Киностудия БабельсбергЕще больше, чем спорт, Набокова привлекало новое искусство, которое породило в Берлине целую индустрию: кино. Через русскую актрису, с которой у него был короткий роман, он познакомился с русским кинопродюсером. Это были «дни младенчества» двигающихся, но, конечно, еще немых картин, так что незнание языка не было препятствием для выхода на международный рынок. Вскоре Набоков нашел и путь к берлинской киностудии УФА. Позже он рассказывал, что в каком-то фильме можно было увидеть его крупный план: он стоял в группе статистов, которые должны были аплодировать в театре; камеру направили на него, очевидно, потому, что на нем единственном был надет темный вечерний пиджак. С гордостью Набоков приглашал своих друзей в кино, чтобы показать им эту сцену. Однако его портрет появлялся на экране лишь на какую-то долю секунды, так что никто не мог и узнать его, соответственно и разочарование у обеих сторон было огромным[59].
Позже Набоков рассказывал также, что он снимался и в классическом фильме ужасов Фрица Ланга «Доктор Мабузе». По крайней мере, таким сообщением удивил публику в 1998 году его сын Дмитрий во время московской премьеры экранизации «Лолиты» Адриана Лейна[60]. Но это, видимо, заблуждение. Речь, вероятно, идет о немом фильме «Доктор Мабузе», который Ланг снял на целое десятилетие раньше.
Тогда ему чуть не поручили главную роль. Другая русская актриса, с которой у Набокова тоже был флирт, сказала своему немецкому продюсеру, что Набоков — известный драматический артист. В течение двух часов его экзаменовали, после чего последовало приглашение. Проект остался однако нереализованным[61].
Во всяком случае атмосфера студии привлекала его, он сам написал сценарий, который, однако, не был принят.
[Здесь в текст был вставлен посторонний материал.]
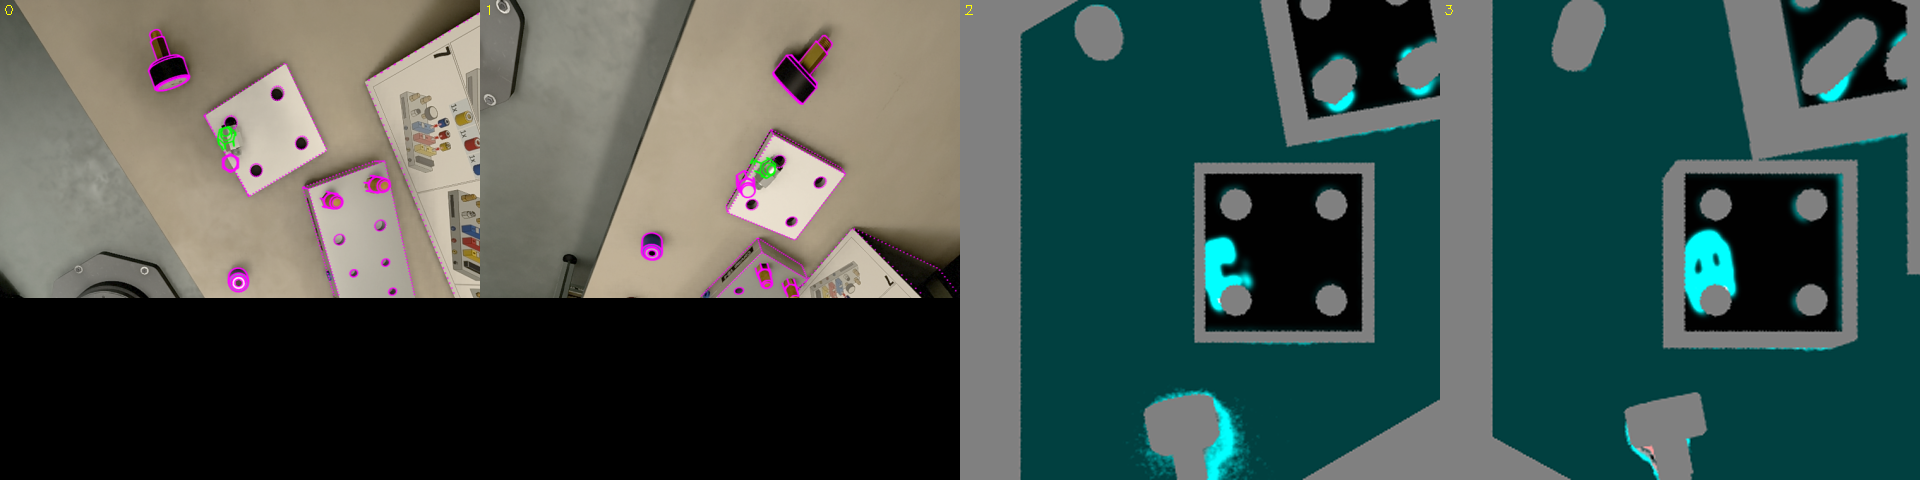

Его впечатления того времени отразились во многих произведениях, действие которых происходит в Берлине, в частности в романах «Король, дама, валет» и «Смех в темноте», в пьесе «Человек из СССР», а также в многочисленных рассказах, в том числе в рассказе «Помощник режиссера».
Лишь после скандального успеха бестселлера «Лолита» у Набокова появилось намерение снова вернуться в мир кинокамер и света юпитеров. В 1960 году он написал сценарий для экранизации «Лолиты» Стэнли Кубриком. Однако Кубрик не пригласил его на съемки.
В берлинский период Набоков не поднялся выше роли статиста. Тем не менее он вставал в семь утра, чтобы городской электричкой и автобусом добраться до студии на окраине Берлина. Часто он возвращался в город лишь после полудня, часов в пять, со следами грима на лице и еще полуслепой от ярких лучей прожекторов.
Уроки языка, шахматные задачи, бабочкиНо для отдыха не было времени. В большинстве случаев после обеда Набоков в течение двух-трех часов давал уроки языка. После этого он спешил в «Синюю птицу», русское кабаре в Берлине. Он сочинил тогда множество маленьких комедий и принимал участие в репетициях. Но на этом его день не кончался. Дома он садился за стол и начинал писать — статьи, книжные рецензии, стихи, рассказы, переводы. Так возник первый русский перевод знаменитой английской детской книжки «Алиса в стране чудес». За свою работу он получил в качестве гонорара пять долларов, в сотрясаемом инфляцией Берлине весьма солидную сумму. Кроме того в это время Набоков разработал краткую грамматику русского языка с упражнениями для иностранцев. Как он вспоминал позже полусмеясь, полуужасаясь, первое упражнение начиналось словами: «Мадам, я доктор, вот банан»[62].